The state Senate recently passed a bill making illegal a practices known as "upskirting."

For the uninitiated, and hopefully that's most of you, upskirting involves using a camera phone to surreptitiously take pictures up a woman's skirt. It is related to another now-outlawed practice of taking pictures down a woman's top, or, to put it in pervert parlance, "down-blousing."

The Legislature was moved to act after an incident last year involving Robert Sullivan of Alexandria, Va., who visited the food court at a Cumberland County mall craving more than a slice of Sbarro pie.

Sullivan was arrested after being caught taking a picture up a woman's skirt, for what creepy purpose it probably is best not to dwell on -- other than to perhaps note that a cursory Google search turned up numerous Internet sites devoted to upskirt pictures.

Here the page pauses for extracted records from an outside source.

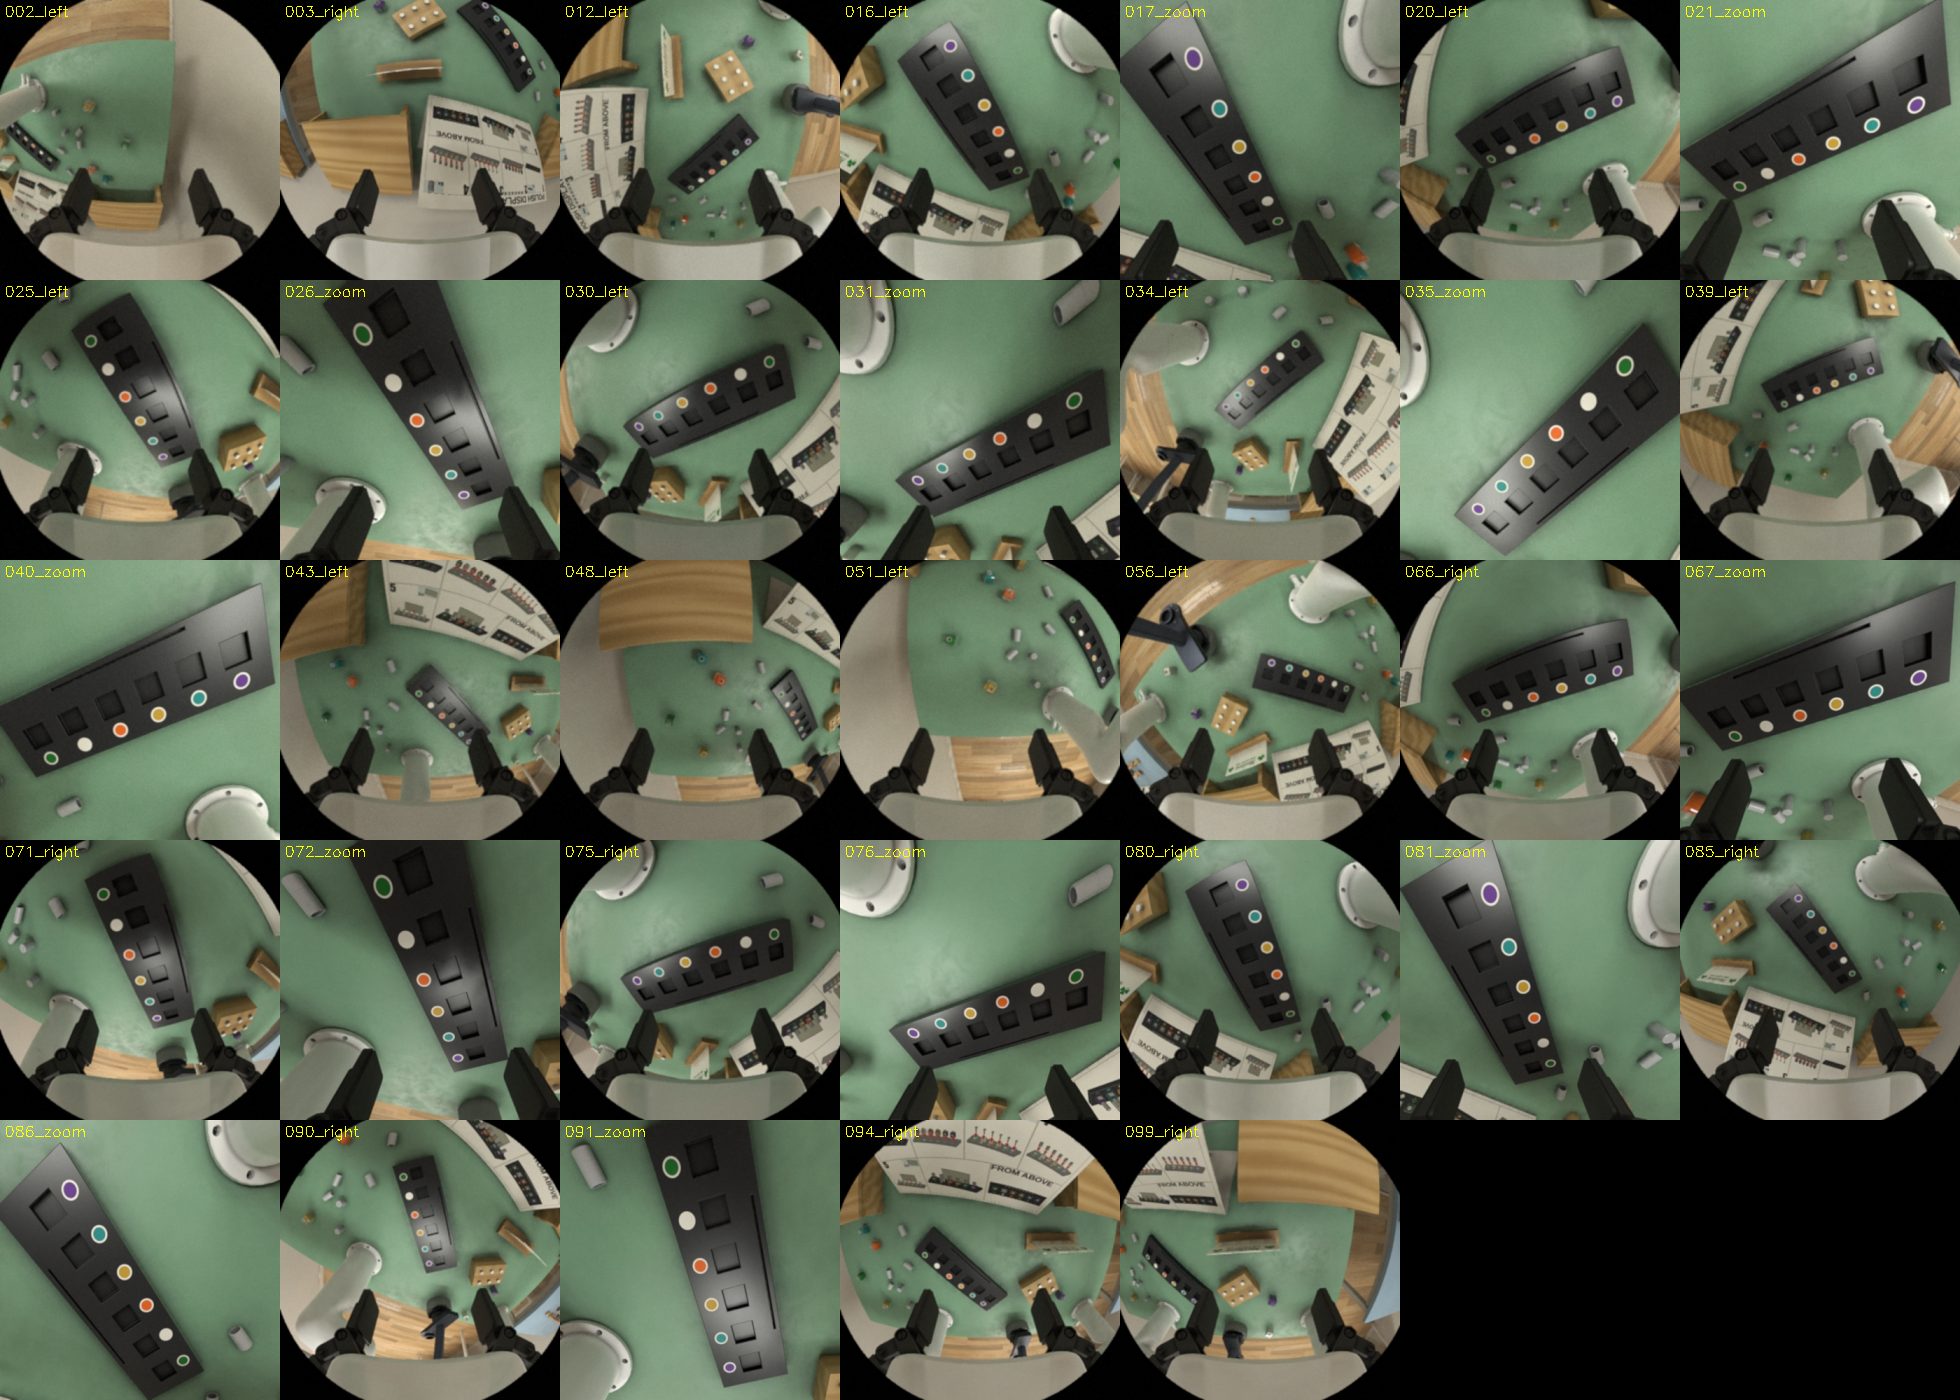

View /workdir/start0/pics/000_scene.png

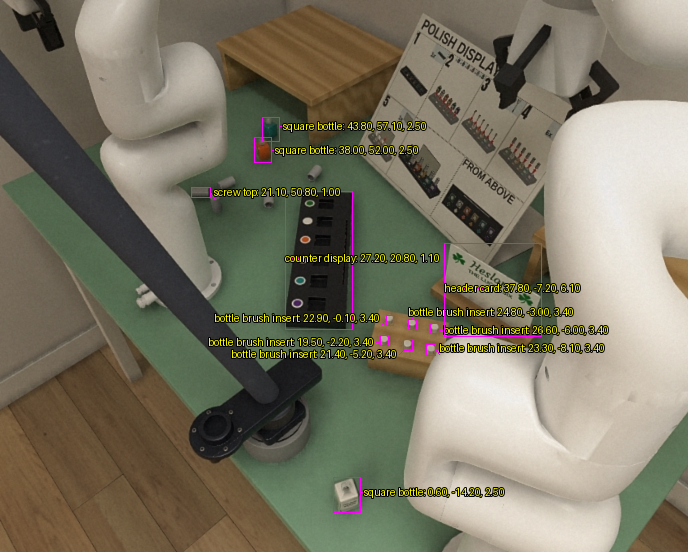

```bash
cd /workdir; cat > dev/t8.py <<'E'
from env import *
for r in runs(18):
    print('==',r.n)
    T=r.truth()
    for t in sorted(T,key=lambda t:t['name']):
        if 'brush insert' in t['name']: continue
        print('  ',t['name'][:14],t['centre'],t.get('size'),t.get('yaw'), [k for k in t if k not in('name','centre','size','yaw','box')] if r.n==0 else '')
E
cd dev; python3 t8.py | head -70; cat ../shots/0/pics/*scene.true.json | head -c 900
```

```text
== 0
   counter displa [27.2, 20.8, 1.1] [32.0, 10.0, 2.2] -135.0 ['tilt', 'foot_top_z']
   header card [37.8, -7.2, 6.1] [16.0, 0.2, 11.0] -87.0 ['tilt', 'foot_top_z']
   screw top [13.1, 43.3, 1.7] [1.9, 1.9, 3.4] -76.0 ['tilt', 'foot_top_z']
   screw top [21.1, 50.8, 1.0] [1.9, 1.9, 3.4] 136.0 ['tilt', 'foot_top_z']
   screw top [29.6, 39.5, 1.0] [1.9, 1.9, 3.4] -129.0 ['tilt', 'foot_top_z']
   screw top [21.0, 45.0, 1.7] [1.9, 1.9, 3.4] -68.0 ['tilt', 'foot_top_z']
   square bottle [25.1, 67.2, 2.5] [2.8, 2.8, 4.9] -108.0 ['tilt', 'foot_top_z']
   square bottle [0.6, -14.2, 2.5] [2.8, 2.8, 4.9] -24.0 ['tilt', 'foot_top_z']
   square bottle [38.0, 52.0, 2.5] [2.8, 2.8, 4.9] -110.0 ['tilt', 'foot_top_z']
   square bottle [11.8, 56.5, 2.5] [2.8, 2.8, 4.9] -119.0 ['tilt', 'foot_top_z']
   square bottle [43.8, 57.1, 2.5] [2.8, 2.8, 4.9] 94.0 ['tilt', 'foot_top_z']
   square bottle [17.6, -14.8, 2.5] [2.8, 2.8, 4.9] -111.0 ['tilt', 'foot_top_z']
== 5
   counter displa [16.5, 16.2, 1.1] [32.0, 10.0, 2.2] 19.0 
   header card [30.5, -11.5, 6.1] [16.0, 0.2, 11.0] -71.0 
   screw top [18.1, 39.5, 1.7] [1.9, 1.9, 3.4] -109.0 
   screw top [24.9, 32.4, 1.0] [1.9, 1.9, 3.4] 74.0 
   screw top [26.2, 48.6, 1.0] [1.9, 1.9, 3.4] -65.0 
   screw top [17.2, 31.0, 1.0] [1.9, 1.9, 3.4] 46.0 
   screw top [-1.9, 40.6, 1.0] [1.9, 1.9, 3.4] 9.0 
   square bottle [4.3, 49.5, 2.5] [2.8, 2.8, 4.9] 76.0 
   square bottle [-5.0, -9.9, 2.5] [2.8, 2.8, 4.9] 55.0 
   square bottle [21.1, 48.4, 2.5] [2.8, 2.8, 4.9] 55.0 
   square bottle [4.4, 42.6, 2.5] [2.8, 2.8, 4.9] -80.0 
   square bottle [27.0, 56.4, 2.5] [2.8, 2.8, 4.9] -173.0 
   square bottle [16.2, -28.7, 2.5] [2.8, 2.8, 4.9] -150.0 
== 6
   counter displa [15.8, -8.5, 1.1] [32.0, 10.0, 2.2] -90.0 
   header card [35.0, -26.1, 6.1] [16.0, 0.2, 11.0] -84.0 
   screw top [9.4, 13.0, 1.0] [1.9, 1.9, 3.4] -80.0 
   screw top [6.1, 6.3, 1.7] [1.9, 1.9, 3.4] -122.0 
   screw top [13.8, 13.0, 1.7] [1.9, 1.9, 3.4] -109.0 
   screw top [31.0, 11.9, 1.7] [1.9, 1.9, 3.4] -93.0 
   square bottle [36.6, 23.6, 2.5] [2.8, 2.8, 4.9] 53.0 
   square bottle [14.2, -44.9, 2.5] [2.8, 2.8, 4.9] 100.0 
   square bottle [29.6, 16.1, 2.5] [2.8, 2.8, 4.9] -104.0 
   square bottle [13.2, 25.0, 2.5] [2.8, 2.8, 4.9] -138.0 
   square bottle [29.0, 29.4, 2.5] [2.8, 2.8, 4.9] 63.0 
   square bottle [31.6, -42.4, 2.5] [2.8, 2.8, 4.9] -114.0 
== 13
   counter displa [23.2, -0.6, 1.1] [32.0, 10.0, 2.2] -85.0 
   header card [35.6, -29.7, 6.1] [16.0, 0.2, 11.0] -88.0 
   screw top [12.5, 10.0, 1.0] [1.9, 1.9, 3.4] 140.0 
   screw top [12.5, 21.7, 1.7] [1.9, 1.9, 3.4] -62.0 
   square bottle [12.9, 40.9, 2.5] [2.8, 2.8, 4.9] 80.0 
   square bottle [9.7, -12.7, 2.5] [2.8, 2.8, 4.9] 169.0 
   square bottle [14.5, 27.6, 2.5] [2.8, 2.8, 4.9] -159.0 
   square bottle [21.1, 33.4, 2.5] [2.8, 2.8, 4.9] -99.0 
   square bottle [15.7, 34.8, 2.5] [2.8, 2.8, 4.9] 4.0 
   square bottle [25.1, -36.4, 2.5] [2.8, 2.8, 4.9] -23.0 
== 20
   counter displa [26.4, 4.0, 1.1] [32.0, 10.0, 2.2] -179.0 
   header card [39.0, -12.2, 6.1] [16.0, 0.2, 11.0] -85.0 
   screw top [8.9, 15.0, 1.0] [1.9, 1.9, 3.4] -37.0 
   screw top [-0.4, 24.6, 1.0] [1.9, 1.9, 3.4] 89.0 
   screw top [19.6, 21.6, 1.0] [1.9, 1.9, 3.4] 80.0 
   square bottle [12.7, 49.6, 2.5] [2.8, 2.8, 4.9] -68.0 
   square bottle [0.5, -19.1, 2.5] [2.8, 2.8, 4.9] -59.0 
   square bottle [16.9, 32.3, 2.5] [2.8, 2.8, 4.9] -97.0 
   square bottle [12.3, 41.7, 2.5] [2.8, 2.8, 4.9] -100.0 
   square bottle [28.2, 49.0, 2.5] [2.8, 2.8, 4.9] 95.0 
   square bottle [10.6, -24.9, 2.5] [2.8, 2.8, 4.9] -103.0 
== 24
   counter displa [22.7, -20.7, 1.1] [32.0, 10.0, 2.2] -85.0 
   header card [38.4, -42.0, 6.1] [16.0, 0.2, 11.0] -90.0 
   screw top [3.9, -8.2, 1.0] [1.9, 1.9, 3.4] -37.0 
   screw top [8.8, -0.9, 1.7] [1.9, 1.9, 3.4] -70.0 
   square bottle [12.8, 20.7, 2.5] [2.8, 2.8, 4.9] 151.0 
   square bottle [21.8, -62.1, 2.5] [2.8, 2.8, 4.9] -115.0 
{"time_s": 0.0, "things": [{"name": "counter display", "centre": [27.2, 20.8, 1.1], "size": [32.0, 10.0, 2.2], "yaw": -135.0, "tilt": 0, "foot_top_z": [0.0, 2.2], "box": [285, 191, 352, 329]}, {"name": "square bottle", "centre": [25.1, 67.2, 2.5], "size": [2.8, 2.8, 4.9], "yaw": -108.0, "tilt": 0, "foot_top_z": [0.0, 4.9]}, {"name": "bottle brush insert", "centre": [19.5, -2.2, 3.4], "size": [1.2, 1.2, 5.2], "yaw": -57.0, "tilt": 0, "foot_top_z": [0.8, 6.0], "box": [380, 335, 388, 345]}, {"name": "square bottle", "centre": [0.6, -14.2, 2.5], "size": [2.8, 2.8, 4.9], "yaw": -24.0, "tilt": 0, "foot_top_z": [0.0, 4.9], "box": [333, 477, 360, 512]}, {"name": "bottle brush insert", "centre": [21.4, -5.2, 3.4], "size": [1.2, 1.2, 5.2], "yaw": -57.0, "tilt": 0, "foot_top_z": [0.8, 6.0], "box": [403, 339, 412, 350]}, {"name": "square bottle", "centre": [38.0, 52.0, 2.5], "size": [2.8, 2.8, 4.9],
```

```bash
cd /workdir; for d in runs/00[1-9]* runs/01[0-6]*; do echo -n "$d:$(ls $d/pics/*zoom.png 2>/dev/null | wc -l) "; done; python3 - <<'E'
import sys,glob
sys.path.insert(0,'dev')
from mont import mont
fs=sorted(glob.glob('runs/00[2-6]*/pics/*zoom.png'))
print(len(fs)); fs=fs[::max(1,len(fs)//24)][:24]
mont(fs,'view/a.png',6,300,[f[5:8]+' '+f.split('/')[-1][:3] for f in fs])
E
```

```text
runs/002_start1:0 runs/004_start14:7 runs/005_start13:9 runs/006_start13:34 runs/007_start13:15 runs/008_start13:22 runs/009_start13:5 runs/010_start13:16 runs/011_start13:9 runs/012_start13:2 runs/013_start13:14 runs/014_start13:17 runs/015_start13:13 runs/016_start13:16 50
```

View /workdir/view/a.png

The cops who cuffed Sullivan faced a dilemma. Telephone technology had outpaced state law. At the time, Sullivan's hobby of clandestinely snapping these type of shots was as illegal as hobbies such as stamp collecting or model ship building.

The police wisely decided, however, that such grievous breaches of etiquette should not go unpunished and charged Sullivan with disorderly conduct. He served a day in jail and was fined $1,000.

The penalties for such unwholesome activities are now considerably stiffer.

Should Sullivan ever be caught in a food court photographing some poor woman who only wants to finish her Subway meatball sandwich in peace, he could be jailed for a year and fined $2,500.

Hopefully, word will get out that Pennsylvania, like 19 other states, now has laws specifically prohibiting upskirting and down-blousing. Sullivan would be an appropriate party to help spread the word.

Perhaps he could do so by using the telephone for its original and now seemingly antiquated purpose: conversation.